Cargo Halts CAR T Trial, Lays Off 50% of Workforce in Pipeline Reset

CAR T–focused biotech Cargo Therapeutics surprised and disappointed analysts when it announced that it would discontinue a mid-stage trial of its lead program, firi-cel.

Cargo Therapeutics is a little lighter—on both the pipeline and workforce front—as the CAR T–focused biotech announced late Wednesday that it is discontinuing a mid-stage study of its lead candidate and parting with approximately half of its employees.

Jefferies analysts in an investor note Thursday called the news a “surprise disappointment” as the Phase I study had showed a 50% complete response rate and long multi-year durability of firicabtagene autoleucel (firi-cel)—an autologous CD22 CAR T cell therapy.

The San Carlos, Calif.–based company had been studying firi-cel in a Phase II trial for patients with large B cell lymphoma (LBCL) whose disease is relapsed or was refractory to CD19 CAR T cell therapy. In a press release, Cargo revealed it had conducted an ad hoc analysis of the FIRCE-1 study “prompted by recent safety events” and ultimately concluded that the results did not support a competitive benefit-risk profile in this patient population.
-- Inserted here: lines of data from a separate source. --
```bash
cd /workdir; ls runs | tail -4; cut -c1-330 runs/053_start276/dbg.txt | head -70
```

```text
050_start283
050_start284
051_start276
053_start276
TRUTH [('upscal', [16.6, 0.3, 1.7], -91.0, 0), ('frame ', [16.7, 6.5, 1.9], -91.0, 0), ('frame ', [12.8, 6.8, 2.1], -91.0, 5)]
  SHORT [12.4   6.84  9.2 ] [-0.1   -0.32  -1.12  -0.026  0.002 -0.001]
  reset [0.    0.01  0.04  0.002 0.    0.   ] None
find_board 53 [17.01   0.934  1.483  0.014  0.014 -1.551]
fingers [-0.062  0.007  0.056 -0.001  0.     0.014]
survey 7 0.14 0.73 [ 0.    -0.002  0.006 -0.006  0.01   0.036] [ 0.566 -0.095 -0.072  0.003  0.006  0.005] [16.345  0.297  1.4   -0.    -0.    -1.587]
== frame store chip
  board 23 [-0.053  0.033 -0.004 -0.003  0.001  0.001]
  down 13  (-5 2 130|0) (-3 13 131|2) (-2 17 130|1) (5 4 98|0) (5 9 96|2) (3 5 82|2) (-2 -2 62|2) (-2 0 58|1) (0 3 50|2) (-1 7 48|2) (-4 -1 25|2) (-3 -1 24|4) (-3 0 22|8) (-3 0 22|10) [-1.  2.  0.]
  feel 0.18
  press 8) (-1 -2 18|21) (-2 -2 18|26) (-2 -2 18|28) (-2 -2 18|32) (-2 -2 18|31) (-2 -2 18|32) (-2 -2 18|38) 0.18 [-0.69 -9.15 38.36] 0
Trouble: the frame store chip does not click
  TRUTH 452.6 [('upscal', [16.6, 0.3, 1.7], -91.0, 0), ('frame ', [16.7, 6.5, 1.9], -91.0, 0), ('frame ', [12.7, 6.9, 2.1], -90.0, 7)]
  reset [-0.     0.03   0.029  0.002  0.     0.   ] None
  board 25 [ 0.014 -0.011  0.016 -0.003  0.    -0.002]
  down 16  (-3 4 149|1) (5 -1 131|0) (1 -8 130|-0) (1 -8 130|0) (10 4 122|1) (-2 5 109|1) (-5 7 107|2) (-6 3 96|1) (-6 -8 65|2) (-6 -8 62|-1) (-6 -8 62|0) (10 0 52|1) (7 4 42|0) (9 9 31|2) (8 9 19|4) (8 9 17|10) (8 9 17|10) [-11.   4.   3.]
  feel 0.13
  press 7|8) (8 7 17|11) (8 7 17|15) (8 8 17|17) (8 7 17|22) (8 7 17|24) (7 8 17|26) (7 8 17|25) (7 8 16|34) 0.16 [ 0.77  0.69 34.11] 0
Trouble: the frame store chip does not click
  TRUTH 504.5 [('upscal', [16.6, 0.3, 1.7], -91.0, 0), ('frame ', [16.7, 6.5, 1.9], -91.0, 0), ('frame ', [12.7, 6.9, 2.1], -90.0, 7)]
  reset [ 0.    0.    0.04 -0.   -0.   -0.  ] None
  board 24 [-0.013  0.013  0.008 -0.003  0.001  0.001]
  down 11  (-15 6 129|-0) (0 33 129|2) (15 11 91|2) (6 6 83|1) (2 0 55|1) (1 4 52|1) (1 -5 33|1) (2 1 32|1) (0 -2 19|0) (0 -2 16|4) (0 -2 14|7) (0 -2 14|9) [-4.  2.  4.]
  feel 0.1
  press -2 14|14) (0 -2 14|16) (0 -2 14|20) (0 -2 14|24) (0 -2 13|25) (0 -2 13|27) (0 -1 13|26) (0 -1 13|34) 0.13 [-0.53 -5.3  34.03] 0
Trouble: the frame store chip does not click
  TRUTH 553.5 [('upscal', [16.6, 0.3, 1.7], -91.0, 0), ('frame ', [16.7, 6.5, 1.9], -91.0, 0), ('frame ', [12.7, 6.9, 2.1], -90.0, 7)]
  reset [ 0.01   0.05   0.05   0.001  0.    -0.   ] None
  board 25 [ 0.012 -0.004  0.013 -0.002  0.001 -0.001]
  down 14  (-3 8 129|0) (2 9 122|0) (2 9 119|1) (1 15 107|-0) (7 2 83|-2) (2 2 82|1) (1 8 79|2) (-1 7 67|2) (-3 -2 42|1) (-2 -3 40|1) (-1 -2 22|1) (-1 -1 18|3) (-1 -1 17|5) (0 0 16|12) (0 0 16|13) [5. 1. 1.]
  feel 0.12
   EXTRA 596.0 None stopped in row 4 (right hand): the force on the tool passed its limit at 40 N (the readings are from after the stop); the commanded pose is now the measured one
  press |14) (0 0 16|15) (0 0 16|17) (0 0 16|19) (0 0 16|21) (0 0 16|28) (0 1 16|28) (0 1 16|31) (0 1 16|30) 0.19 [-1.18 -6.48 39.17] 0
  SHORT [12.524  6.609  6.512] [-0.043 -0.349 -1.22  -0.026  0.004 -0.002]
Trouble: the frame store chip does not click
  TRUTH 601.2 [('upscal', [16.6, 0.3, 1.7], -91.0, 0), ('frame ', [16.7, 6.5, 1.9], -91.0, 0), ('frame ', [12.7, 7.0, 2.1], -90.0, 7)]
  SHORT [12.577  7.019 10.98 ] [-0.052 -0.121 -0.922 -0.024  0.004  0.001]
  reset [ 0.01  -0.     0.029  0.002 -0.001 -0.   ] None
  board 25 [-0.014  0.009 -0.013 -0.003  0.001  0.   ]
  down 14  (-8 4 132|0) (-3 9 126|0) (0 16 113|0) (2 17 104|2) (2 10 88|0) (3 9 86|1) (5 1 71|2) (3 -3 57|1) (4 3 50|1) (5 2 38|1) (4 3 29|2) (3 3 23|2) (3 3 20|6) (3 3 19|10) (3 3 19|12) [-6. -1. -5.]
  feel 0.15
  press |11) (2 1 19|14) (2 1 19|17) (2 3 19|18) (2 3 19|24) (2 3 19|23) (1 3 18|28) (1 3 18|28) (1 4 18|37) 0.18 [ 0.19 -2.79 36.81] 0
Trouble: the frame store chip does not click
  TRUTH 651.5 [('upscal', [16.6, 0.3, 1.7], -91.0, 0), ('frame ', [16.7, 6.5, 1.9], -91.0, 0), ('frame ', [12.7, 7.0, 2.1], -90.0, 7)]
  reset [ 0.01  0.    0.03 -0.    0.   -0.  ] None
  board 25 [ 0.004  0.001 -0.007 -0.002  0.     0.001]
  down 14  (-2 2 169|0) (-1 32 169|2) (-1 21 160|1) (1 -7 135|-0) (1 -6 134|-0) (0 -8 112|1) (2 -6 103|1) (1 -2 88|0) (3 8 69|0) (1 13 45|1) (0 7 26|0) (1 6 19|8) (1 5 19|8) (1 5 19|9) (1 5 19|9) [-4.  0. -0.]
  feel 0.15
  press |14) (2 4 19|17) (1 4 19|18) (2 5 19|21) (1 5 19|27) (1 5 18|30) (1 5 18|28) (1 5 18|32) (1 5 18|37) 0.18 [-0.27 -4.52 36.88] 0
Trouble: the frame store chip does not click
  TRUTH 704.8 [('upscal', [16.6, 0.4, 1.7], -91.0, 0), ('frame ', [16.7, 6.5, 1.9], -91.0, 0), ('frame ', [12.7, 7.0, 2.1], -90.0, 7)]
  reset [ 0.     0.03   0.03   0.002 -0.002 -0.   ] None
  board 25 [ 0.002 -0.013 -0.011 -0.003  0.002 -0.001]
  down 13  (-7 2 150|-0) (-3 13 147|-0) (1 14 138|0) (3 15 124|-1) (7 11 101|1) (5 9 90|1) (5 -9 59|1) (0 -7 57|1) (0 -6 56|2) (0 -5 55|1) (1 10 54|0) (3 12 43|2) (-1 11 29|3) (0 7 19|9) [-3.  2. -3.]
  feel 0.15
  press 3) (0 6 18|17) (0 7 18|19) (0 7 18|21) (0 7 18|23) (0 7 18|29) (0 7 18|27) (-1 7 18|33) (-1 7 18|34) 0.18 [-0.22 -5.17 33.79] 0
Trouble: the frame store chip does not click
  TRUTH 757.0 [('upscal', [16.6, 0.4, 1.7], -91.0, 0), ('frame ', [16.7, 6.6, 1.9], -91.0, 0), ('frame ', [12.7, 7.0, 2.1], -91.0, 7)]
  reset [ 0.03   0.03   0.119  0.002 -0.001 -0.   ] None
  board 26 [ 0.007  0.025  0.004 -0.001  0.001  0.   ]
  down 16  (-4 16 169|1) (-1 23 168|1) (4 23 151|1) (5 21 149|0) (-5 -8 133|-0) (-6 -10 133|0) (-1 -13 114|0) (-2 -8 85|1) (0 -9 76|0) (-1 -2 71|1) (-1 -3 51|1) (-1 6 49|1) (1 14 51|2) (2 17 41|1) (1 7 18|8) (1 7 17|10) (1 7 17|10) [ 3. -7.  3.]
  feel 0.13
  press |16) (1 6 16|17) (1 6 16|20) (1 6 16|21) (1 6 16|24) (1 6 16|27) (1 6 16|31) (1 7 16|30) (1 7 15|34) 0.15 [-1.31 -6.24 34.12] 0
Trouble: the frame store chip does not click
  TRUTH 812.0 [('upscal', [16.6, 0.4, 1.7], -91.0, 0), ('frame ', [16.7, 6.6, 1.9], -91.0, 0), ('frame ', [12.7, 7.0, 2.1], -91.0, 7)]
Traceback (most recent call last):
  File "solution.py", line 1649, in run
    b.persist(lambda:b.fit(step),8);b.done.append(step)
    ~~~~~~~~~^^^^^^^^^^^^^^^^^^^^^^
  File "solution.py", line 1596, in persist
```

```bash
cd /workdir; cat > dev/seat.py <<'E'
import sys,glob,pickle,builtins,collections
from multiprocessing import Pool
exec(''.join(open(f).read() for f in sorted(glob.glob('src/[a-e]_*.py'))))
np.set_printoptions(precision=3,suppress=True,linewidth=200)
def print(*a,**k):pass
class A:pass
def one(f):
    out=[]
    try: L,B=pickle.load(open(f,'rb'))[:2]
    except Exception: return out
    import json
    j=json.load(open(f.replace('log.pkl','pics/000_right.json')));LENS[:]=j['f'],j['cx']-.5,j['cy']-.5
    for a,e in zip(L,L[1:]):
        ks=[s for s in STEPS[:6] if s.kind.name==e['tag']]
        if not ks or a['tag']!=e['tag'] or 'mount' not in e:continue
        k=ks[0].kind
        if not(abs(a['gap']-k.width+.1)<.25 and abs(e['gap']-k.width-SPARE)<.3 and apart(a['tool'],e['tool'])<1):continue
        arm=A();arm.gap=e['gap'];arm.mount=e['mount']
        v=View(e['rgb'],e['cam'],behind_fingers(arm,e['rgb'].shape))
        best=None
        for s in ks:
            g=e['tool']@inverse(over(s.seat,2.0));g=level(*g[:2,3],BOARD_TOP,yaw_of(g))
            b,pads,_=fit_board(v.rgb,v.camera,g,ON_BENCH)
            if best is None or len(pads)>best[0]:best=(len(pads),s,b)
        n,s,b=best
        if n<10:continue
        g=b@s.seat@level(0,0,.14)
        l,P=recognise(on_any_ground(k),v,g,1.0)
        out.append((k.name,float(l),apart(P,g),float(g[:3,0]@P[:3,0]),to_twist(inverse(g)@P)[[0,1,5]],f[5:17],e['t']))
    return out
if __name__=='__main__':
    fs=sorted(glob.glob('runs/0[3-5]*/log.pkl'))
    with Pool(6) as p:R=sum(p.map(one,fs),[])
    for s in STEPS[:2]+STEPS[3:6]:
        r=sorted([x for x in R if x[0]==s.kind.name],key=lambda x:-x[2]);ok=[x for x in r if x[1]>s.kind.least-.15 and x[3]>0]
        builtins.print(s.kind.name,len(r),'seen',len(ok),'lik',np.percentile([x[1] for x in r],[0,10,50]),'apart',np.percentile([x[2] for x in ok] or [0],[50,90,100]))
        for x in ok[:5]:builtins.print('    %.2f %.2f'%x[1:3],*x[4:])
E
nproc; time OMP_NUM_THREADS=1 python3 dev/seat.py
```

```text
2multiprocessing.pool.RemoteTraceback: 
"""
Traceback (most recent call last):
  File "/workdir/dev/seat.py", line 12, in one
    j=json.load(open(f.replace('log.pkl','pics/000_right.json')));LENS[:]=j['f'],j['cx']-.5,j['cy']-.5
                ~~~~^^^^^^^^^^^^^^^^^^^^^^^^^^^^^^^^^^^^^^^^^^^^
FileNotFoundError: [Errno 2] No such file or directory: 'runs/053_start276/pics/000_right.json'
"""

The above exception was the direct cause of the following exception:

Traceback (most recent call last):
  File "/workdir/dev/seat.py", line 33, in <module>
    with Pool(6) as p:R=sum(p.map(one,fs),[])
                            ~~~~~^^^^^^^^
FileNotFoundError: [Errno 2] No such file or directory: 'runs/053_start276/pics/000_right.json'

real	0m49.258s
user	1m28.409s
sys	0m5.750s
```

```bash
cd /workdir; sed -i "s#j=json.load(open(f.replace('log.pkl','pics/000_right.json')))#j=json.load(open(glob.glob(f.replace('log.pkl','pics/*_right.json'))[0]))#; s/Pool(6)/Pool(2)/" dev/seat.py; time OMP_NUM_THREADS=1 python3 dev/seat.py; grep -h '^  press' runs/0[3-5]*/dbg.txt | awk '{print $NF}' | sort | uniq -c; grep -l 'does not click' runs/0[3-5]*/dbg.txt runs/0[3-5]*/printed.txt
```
While treatment with firi-cel led to an overall response rate of 77% and complete response rate (CR) of 43%, durability of the CR at three months was just 18%, according to Cargo. This was “considerably lower” than in the Phase I study, according to a William Blair investor note issued Thursday.

“We are disappointed the efficacy of firi-cel in the Phase II trial was unable to replicate what was observed in the Phase I Stanford study,” the analysts wrote. “We look forward to additional details on baseline characteristics and CD22 expression in these patients to better understand why their responses were not durable.”

Additionally, 18% of participants developed immune effector cell–associated hemophagocytic lymphohistiocytosis-like syndrome—a toxicity associated with CAR T cell therapy—at grade 3 or higher, according to Cargo.

While Cargo didn’t specifically say it was shelving firi-cel, it mentioned no further development plans.

Cargo’s pipeline also includes a tri-specific CAR T named CRG-023, which the company plans to advance into a Phase I dose escalation study. Enrollment for this study is on track to begin the second quarter of this year, according to Cargo.

The biotech, which raised $200 million in an oversubscribed series A round in March 2023, will also progress its allogeneic platform to lead vector candidate selection while “evaluating its strategic options.”

Cargo had preliminary cash, cash equivalents and marketable securities of $368.1 million as of Dec. 31, 2024. With the newly announced workforce reduction, the company expects to extend its cash runway into mid-2028.